US Structured Finance House: Credit Suisse

IFR Americas Review of the Year 2013
5 min read

Breaking new ground

In just its second full year following a major reorganisation, Credit Suisse achieved a stellar performance in 2013. For its crucial role in the landmark transactions of the year, its dominance in key niche asset classes, and its ability to set precedents with influential new products, Credit Suisse is IFR’s USStructured Finance House of the Year.

Not only did Credit Suisse boast groundbreaking inaugural structuring mandates and dominate involvement in the most challenging and innovative deals in 2013, but it helped to create two brand new asset classes that will have deep repercussions for their respective industries: GSE risk-sharing MBS via the first Structured Agency Credit Risk (STACR) deal for Freddie Mac and solar power receivables ABS via SolarCity’s first ABS trade. The importance of these two milestones cannot be overstated.

The bank also continued to build on the residual-sale market it first developed in 2011 (via a nuanced auto deal for Huntington Bancshares), and now holds 100% market share for structuring balance-sheet management advisory and regulatory capital optimisation transactions on behalf of regional banks such as Fifth Third Bank (first issuance since 2008), California Republic Bank (a repeat sole bookrunner assignment), M&T Bank (inaugural deal) and issuers such as Hyundai (first residual structured deal for a new-issue captive).

“They have been the best securitisation bankers I have ever worked with,” said Lee Whatcott, the director of capital markets at California Republic Bank, who has been working in the securitisation industry in different capacities since the 1980s.

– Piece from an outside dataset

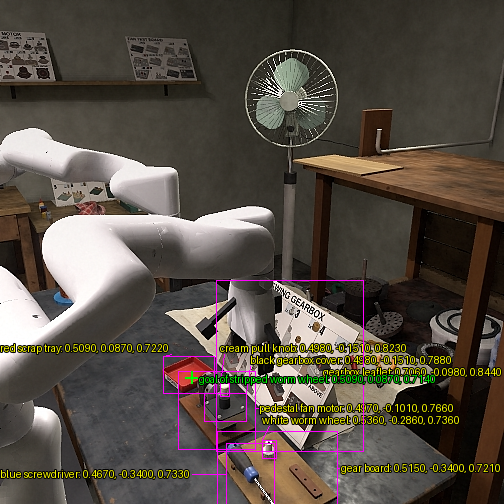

California Republic Bank, a newcomer to the auto-finance industry, was able to achieve regulatory capital relief through its first off-balance-sheet bank auto ABS deals. Its first deal surfaced in late 2012, with two more in June and November of 2013.

The latter transaction, which priced on November 15, was able to garner a Triple A rating from DBRS – quite a feat for an issuer that is less than three years into its auto-finance programme.

“Credit Suisse helped us to achieve a Triple A rating earlier than any other new auto issuer, I believe,” Whatcott said.

The Credit Suisse team fought hard since 2011 for its current reputation as a bank that takes on the most difficult deals. Group head Jay Kim defected from Barclays – where he was co-head in charge of consumer ABS – in March of that year and brought along at least 10 senior bankers.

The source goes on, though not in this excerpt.